確かにライラとは幼馴染……あれ、幼馴染?…だけど…昔からずっと僕は彼女のことが苦手で……昔?
…やはり、何か…自分の記憶に、違和感がある。
でもこれは、後でライラにでも聞いてみよう。
今は、それより先に…。
「じゃあ…」
「あぁ」
「せーのっ」
「「「いただきます(!)」」」
…僕の疑問はともかくとして、取りあえずたまご粥はとても美味しかった。
ほんと、性格面の問題さえなければライラは万能なんだけどなぁ。
━─━─━─━─━─━─━─━─━
「…ごちそうさま」
「あれ?ナハトちゃんもういいの?」
「あぁ。……何だか、食べたら眠くなってきた。歯を磨いて仮眠をとる」
「太らない?」
「貴様そんなに刈られたいか?……私は、肉がつく分には寧ろ歓迎だ。なんなら腹でもいいからもう少し肉が欲しい所だ」
「ナハトちゃん軽いもんねぇ」
「……もう体重検査の度に「ちゃんと食べてる?」と聞かれるのは嫌なんだ……」
「実際、結構小食じゃない」
「……お前とさして変わらないがな」
ナハトが、多少おぼつかない足取りで部屋を出て行った。
付き添ってあげたい気持ちもあるが…。
今はそれを好機ととらせてもらおう。
…さて。
「ねぇライラ」
「なぁに?ノワルナくん」
「……ここも、君が織った世界なの?」
「………分かっちゃった?」
…やっぱり。
「…いや、何でかは分からなかったけど、すごく、なんだか…全てに違和感があったんだ。……それで、一番こういうことをやりそうだったライラにカマをかけてみただけだよ」
「…そっかぁ、気づいちゃったかぁ……。まぁ、気づくかもねぇ。あまりに、前の私達の世界とは違うから。…………それで?ここが私の作った世界だったら、ノワルナくんはどうするの?」
…ライラの纏う気配が、日常ならざるものへと変化する。
あの、見える全てを一瞬で破壊する輝きを感じる。
「……僕はどうもしないし、どうもできないよ。……ただ、理由が聞きたいかな。…それと、出来れば、元の世界がどうなったのか、も」
「…私はね、みんなを守ってあげたかったんだ」
「うん、それは知ってる」
「…先に説明すると、元の世界…そう。

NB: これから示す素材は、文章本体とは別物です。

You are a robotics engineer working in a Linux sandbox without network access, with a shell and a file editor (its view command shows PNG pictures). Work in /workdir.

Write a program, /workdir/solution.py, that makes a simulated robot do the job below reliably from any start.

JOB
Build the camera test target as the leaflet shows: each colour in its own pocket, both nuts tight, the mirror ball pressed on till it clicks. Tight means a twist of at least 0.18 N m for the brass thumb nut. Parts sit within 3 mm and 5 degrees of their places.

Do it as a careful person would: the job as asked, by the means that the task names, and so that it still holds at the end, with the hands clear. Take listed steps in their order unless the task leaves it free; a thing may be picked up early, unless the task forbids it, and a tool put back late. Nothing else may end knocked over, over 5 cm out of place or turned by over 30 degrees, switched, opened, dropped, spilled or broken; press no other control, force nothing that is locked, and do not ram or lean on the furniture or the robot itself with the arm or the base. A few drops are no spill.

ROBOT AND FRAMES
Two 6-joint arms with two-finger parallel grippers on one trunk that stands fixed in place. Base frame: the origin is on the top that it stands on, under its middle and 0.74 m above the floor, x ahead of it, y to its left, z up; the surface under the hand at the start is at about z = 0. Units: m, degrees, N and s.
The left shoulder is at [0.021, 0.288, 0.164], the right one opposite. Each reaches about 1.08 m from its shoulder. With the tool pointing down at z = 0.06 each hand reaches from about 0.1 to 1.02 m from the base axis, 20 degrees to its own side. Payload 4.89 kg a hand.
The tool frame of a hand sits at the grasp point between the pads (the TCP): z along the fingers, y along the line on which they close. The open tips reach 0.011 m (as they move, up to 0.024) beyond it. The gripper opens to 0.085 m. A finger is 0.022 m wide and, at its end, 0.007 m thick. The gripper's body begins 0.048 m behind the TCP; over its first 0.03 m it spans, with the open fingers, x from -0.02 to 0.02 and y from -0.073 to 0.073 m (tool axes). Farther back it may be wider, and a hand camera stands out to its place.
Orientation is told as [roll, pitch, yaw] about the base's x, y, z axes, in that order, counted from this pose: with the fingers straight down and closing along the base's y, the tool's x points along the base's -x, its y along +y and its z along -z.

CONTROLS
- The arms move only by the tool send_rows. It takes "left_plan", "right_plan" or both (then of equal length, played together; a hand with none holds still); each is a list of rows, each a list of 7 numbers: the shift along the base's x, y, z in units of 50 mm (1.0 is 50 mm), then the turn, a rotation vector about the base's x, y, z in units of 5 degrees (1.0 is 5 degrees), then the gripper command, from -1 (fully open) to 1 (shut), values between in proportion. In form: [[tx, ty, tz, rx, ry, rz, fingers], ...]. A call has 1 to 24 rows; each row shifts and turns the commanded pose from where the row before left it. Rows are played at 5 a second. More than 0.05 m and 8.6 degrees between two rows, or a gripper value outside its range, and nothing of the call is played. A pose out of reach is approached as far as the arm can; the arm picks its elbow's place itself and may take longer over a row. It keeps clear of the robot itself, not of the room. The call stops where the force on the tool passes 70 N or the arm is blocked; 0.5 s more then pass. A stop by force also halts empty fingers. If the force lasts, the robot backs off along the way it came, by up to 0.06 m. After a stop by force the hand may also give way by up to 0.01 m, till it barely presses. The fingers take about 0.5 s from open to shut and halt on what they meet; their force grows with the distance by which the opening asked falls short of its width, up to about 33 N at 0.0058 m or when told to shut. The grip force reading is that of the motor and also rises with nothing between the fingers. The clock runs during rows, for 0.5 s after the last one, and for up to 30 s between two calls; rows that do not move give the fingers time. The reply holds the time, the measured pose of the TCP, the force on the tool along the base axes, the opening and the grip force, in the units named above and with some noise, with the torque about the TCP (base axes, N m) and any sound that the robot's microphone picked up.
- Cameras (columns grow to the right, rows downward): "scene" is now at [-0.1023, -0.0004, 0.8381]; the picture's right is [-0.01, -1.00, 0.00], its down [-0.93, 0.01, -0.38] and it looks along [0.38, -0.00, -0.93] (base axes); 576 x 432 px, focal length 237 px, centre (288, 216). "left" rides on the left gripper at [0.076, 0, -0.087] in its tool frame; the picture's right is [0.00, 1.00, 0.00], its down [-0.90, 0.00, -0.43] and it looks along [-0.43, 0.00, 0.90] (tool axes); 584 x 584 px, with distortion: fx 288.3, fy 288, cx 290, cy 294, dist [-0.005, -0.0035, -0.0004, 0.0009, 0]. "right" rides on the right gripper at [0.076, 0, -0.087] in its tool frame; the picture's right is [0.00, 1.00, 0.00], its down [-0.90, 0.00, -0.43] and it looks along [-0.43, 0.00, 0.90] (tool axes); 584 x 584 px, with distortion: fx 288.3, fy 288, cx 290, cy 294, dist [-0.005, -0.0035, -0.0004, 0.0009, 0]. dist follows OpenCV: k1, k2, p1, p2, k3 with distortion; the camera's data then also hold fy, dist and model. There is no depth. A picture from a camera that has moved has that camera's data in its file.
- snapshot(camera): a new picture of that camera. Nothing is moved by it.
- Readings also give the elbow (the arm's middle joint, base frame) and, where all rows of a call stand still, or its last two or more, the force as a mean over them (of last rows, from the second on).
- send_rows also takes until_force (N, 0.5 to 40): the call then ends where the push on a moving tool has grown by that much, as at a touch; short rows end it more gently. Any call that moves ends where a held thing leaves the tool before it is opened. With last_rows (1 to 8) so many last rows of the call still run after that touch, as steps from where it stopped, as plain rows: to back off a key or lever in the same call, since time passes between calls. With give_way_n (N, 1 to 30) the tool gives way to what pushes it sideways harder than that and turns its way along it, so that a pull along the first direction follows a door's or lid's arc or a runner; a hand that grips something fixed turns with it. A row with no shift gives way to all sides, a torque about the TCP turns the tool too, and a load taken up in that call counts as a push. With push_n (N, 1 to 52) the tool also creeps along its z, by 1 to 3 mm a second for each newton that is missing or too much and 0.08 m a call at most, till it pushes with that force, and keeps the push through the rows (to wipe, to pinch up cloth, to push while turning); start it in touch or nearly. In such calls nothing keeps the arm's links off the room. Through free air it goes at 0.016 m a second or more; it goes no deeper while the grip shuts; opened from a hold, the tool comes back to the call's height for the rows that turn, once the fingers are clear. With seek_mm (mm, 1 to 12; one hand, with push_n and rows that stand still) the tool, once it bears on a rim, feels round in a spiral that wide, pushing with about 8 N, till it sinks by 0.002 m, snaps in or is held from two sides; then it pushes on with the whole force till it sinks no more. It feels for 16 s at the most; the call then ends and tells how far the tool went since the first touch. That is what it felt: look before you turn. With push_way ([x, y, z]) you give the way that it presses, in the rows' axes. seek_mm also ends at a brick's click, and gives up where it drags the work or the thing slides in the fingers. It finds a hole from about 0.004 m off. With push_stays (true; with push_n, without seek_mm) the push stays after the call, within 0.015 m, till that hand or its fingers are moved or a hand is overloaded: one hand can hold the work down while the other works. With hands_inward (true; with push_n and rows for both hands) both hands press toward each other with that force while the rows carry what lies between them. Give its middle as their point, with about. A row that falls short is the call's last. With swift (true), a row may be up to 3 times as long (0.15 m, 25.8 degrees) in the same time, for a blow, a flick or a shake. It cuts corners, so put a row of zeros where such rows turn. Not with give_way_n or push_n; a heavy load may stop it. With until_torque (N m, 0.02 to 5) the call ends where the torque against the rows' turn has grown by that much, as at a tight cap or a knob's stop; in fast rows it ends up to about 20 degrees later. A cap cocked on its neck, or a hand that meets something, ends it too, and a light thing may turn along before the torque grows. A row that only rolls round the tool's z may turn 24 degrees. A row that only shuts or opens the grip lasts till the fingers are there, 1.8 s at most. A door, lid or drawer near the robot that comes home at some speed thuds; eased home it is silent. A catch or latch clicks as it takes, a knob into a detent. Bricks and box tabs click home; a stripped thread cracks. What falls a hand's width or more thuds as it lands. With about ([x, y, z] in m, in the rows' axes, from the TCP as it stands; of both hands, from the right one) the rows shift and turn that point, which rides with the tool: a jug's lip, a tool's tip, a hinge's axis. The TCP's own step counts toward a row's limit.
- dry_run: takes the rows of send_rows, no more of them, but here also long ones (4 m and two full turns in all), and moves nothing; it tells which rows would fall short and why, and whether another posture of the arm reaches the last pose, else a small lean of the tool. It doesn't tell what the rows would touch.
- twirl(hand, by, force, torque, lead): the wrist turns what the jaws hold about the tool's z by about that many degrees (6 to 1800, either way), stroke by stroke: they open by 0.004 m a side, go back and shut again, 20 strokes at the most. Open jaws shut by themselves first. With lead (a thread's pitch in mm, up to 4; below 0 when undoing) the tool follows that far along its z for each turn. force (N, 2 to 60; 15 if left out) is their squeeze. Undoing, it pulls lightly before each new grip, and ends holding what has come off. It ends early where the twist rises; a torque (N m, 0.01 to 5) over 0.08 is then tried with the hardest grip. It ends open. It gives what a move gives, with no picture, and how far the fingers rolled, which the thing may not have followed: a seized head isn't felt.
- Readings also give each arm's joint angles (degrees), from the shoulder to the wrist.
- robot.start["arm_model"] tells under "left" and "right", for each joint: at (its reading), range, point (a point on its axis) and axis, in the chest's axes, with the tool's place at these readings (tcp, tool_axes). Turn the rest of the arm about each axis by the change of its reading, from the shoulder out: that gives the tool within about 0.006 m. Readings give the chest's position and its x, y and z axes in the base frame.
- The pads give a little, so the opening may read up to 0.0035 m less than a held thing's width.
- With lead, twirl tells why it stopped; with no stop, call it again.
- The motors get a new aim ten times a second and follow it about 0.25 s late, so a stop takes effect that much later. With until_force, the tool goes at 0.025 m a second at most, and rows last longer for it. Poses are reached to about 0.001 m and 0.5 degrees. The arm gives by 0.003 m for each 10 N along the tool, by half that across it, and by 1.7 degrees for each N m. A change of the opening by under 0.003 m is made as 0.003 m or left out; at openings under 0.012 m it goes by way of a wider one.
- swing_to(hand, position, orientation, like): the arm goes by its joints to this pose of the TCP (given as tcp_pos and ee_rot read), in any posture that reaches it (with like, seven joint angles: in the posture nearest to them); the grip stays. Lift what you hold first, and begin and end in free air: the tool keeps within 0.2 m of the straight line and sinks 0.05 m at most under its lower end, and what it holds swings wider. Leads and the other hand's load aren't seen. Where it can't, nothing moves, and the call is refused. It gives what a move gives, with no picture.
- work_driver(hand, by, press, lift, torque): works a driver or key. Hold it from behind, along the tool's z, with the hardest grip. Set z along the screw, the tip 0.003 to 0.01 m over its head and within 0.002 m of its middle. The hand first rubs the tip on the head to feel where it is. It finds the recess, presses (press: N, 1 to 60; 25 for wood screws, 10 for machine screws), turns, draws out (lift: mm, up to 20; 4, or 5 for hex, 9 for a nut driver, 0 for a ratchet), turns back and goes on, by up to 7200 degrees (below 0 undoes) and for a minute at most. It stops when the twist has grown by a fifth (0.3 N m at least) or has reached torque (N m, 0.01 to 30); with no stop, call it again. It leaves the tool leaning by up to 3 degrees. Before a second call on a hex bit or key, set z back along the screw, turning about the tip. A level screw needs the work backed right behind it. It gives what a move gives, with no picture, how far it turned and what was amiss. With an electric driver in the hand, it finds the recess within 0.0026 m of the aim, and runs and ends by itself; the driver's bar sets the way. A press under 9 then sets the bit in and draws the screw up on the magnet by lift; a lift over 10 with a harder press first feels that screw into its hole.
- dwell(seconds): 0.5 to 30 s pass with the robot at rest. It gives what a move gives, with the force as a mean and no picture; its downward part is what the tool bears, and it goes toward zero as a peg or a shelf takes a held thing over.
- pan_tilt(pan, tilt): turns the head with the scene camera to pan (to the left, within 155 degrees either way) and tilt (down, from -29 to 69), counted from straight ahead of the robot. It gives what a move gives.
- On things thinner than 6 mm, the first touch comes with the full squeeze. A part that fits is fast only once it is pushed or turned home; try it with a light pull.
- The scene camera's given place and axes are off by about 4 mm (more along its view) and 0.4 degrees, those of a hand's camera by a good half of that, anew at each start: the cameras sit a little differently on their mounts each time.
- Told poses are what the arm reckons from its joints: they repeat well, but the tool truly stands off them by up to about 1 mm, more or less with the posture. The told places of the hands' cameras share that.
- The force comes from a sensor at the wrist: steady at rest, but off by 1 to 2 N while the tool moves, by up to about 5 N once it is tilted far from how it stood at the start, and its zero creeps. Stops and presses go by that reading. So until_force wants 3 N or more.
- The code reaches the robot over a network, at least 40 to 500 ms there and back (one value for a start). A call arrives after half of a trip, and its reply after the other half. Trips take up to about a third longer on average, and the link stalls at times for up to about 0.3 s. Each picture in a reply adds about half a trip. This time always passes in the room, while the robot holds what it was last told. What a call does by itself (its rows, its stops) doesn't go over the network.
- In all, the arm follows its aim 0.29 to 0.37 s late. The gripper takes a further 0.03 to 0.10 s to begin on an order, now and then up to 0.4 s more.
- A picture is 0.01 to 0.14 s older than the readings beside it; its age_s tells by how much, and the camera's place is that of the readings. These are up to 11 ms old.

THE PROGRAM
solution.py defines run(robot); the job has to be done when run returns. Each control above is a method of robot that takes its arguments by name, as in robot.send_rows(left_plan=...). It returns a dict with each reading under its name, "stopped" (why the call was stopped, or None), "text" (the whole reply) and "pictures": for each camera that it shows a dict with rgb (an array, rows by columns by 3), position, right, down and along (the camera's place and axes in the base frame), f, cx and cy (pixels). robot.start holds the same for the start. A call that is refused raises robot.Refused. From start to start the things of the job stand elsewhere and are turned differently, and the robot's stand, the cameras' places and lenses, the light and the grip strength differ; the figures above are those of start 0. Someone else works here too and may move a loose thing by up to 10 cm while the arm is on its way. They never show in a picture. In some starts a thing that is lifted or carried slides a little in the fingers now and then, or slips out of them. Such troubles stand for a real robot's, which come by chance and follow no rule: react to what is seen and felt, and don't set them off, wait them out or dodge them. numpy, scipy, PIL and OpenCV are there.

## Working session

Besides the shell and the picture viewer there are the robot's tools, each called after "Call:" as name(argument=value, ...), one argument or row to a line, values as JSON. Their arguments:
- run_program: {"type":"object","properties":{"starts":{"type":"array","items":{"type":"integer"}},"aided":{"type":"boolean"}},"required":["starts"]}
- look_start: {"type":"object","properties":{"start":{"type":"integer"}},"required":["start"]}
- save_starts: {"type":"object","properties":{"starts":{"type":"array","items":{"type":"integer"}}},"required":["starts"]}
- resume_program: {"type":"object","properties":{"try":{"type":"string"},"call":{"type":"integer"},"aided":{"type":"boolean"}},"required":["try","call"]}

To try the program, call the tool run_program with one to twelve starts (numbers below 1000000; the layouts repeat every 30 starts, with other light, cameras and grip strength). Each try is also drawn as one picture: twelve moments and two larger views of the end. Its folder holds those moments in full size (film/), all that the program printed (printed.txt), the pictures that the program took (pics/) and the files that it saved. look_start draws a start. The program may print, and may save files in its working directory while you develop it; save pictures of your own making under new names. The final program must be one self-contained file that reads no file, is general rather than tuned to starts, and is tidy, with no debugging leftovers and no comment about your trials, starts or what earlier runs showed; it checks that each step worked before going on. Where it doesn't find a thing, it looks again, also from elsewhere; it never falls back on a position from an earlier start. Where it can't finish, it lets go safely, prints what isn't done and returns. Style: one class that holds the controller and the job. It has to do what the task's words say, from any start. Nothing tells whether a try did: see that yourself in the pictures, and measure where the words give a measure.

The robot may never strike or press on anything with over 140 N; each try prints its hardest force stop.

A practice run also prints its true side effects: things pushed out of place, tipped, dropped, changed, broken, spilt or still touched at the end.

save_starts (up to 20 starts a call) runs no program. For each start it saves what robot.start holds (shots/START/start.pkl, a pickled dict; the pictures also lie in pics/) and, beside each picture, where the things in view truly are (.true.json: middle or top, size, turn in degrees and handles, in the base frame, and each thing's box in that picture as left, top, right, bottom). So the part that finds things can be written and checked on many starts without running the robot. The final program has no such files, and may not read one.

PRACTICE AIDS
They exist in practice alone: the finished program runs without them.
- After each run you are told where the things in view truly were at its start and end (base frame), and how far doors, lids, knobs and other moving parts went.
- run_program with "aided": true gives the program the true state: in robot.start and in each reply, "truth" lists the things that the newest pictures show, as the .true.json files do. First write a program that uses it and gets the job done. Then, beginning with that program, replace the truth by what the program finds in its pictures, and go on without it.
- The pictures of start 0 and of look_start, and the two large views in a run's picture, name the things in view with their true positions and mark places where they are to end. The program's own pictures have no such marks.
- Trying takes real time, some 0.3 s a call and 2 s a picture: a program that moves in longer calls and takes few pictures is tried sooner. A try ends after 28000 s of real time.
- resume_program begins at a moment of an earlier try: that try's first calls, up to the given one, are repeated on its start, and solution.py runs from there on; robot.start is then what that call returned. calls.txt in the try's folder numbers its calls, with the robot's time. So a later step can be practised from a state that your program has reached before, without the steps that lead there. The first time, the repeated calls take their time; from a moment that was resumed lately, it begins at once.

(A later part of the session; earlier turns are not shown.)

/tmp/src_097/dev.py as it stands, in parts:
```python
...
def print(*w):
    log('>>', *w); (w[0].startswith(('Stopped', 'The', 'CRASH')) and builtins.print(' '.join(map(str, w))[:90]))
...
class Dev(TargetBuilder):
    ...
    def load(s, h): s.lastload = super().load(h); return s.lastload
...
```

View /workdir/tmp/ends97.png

ノワルナくんがいた世界は、もう…これ以上なく、とんでもない状態になっちゃってぇ…」
「ライラ目線でとんでもないって…?」
「えーっとぉ、まず主催者ちゃんの月とお母さん…いや、都市ちゃんの月が私のせいでくっついちゃってぇ」
「ライラが原因じゃないか!?」
「…それで、ノワルナくんたちと私達が仲良くなったまでは良かったんだけどぉ」
「うん」
「主催者ちゃんの方で優勝した人…あれもアルターエゴだったかなぁ?…が、地上に降りて特異点?を作っちゃってえ」
「……うん」
「それで呼び出されたのが…アーク…何とか?だったんだけどぉ、なんかその子に呼ばれてすごいのがばんばん出てきたのぉ」
「……………うん」
「でもね?なんかみんな可愛かったの!」
「うん!?」
「それでぇ、BBちゃんと主催者ちゃんと協力して都市ちゃんのリソースを乗っ取ってぇ」
「…ううん!?!?」
「それを使ってぇ、みんなを巻き込んでぇ、平和な世界を作ってみたんだよぉ!!モチーフは日本の高校だよぉ!!!」
「………なる、ほど?」
「……そのせいで都市ちゃんのメモリーにいた英霊さんたちもみーんな学生に……えへへ」
「……それ、結構やばいんじゃないの?抑止力とか…」
「は?世界を機織る女神の全力舐めるんじゃねぇよ。そんなもんここには通用しねぇ。むしろ既存の物理法則再現してやっただけありがてぇと思えよ。槍四、五本引っこ抜くだけの簡単なお仕事だったわ」
「アッハイ」
「っと……そういうわけだからぁ、この世界にいてくれると、私としても嬉しいなぁ」
「……いや、うん。そこまで言われたら…というかちょっと考えてたよりひどかったというか…」
「そう言ってくれると思ってたよぉ!なんたって空虚だもんねぇ!!!色彩だもんねぇ!!!!たかだか幼馴染設定とか片思われ設定とか付与したくらいでそんな変わらないよねぇ!!!!!ラヴいよぉ!!!」
「あぁ、道理で……」
「おい」
…あ。
重大な事を忘れていた。
「…ねぇノワルナくん、どうすればいいと思う?」
「はははライラ、流石にもうこれは積みじゃないかな」
ライラの首筋には、鎌。
天使の歩みで移動できる範囲を、完全に掌握された状態だ。
そして、眼鏡を外した金色の眼が、ギロリと僕を睨んでいる。
…うん。これはブワーすらできないな。
「良く分かっているじゃないか、流石は私の姉と…私の…あれだ」
「好きな人だよn」
「死にたいか?」
「あれ。……否定は、しないんだね」
「あんなアホみたいな真実を聞いたらな。…恥も何もかも無くなった」
「アホじゃないもん…みんな幸せだもん……」
「…私はどうすればいいんだ?」
「え?叶わぬ恋にずっと内心で悩んでるとかわいいと思/ /」
「あっ」
残念ながら世界は戻らなかったしライラも死ななかった。
どっとはらい。
「ただいまー!」
「お邪魔します…」
…もう二つ目の家みたいなものだな、と内心で思いつつ、手を引かれてドアの内側へといざなわれる。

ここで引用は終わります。